She pushed away from the window, away from him. “I told you—”

He stepped in her path. “You think I haven’t given myself to you, not completely. That I’m afraid to bare my body. Look at me, darling. I’m baring my soul. I give you everything I have.”

She peered up at him warily. It was all he could do not to pull her into his arms and kiss her. But he needed more than her kisses. He needed her trust. Her love.

Desperate, he stepped over beside the fire, to place himself fully in its light. “What do you see before you? A rakehell who cares naught for your feelings? Or do you see the man who once fancied himself more fashionable than Brummell, standing before you a sodden mess, just to speak with you? Just to beg you for your hand?”

She crossed her arms beneath the bodice of her nightrail, but her gaze tracked down his tattered finery, then back up to his eyes.

He yanked off his ruined cravat and tossed it to the floor. “Marry me.”

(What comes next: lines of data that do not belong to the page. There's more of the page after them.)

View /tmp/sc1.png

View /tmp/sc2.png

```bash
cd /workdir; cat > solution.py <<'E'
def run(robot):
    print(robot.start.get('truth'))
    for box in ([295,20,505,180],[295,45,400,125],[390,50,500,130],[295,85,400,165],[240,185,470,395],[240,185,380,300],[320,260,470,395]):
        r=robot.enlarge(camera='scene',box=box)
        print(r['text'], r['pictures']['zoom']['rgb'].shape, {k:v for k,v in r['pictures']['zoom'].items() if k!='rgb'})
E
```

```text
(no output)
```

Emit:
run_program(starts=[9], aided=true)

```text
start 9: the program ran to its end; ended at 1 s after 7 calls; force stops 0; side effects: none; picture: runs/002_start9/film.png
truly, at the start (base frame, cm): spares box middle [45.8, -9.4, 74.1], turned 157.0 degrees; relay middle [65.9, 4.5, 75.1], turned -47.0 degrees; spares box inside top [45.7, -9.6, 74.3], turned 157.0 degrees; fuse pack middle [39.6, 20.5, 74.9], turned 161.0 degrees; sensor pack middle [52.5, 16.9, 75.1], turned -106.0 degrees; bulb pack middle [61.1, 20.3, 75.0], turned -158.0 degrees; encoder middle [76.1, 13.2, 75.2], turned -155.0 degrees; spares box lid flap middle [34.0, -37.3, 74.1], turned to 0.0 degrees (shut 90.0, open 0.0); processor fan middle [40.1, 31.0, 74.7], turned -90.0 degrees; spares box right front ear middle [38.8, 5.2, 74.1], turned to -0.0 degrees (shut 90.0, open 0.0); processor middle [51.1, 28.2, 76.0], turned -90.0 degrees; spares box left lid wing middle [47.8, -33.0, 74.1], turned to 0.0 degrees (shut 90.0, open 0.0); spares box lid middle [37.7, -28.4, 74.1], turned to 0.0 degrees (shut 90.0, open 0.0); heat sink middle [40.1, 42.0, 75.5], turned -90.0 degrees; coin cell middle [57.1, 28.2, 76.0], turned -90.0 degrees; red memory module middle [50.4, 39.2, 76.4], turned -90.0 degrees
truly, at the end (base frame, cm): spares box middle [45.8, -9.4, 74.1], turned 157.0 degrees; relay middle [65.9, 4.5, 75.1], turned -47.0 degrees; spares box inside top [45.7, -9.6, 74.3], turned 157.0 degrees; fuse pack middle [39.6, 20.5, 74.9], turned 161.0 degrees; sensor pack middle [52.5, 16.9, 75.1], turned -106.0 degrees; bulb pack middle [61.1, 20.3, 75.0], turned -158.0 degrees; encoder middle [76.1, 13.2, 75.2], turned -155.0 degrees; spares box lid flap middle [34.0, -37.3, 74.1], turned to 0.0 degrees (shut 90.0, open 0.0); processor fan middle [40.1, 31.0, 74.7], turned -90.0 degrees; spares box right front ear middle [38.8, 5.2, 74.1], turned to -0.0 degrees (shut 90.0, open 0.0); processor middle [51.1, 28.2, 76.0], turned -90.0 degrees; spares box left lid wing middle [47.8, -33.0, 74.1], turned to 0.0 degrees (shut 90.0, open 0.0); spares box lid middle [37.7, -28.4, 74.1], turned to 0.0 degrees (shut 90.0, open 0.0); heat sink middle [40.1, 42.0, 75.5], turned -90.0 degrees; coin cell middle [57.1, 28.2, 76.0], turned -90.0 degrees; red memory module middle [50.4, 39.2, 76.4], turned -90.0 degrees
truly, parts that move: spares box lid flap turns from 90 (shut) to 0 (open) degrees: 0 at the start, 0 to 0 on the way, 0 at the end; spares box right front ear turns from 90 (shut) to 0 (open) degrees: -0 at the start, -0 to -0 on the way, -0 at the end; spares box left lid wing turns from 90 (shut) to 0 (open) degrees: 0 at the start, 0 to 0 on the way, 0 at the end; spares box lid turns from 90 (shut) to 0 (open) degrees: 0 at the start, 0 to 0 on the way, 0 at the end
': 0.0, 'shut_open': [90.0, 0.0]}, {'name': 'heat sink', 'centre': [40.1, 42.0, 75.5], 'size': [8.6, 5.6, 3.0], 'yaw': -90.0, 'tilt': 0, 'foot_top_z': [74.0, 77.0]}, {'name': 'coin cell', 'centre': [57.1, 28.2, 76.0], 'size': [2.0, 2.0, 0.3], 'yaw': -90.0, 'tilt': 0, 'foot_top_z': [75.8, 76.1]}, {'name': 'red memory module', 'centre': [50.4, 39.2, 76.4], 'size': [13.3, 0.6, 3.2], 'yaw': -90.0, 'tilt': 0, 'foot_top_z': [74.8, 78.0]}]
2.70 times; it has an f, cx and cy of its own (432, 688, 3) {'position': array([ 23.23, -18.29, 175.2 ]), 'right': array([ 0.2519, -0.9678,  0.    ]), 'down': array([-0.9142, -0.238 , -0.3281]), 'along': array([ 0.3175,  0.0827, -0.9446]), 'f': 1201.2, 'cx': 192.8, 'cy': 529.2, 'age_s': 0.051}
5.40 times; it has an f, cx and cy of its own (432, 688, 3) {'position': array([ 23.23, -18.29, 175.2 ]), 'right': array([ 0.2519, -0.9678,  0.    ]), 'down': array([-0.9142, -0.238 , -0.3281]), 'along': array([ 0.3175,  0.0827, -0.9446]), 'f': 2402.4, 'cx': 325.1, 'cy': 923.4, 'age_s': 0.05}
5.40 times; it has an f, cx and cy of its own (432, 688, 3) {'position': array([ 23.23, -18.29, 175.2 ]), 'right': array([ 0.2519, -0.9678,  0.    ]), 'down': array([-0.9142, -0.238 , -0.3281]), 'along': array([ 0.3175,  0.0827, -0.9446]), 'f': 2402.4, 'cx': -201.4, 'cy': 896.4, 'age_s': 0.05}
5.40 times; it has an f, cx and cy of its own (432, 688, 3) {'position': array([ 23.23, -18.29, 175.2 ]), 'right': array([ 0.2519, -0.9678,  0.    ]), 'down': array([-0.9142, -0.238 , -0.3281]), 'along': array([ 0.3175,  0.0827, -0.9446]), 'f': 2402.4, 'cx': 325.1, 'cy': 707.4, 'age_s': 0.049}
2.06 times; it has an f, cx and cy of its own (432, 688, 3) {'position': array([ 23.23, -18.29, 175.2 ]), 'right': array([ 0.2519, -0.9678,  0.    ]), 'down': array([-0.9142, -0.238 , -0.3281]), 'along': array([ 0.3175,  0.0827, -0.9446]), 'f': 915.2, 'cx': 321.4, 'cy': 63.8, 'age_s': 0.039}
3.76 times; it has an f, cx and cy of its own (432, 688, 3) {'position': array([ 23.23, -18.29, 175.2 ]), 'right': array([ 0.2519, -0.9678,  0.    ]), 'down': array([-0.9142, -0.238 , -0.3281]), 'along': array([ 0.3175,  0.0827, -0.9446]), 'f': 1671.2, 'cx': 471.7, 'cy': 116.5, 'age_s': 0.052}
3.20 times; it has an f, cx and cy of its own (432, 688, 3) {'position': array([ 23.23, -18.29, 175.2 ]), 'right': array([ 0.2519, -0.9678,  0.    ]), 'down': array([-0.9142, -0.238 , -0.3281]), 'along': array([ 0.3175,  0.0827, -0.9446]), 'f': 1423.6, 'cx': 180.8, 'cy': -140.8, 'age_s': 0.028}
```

Wordlessly, she shook her head.

He shucked off his wet greatcoat, its tailored seams irreparably split and ragged. “Marry me.”

She shook her head.

As he unbuttoned his waistcoat, his fingers shook as much with nervousness as with fatigue from the strain he’d put them through. If only she could see what she was doing to him. What he was doing for her. He tossed the waistcoat aside. “Marry me.”

She shook her head.

He crossed his arms at his waist and peeled his white linen undershirt up and over his head, the once-billowing material wet from rain and exertion. His chest was bare, the muscle flecked with scars. “Marry me.”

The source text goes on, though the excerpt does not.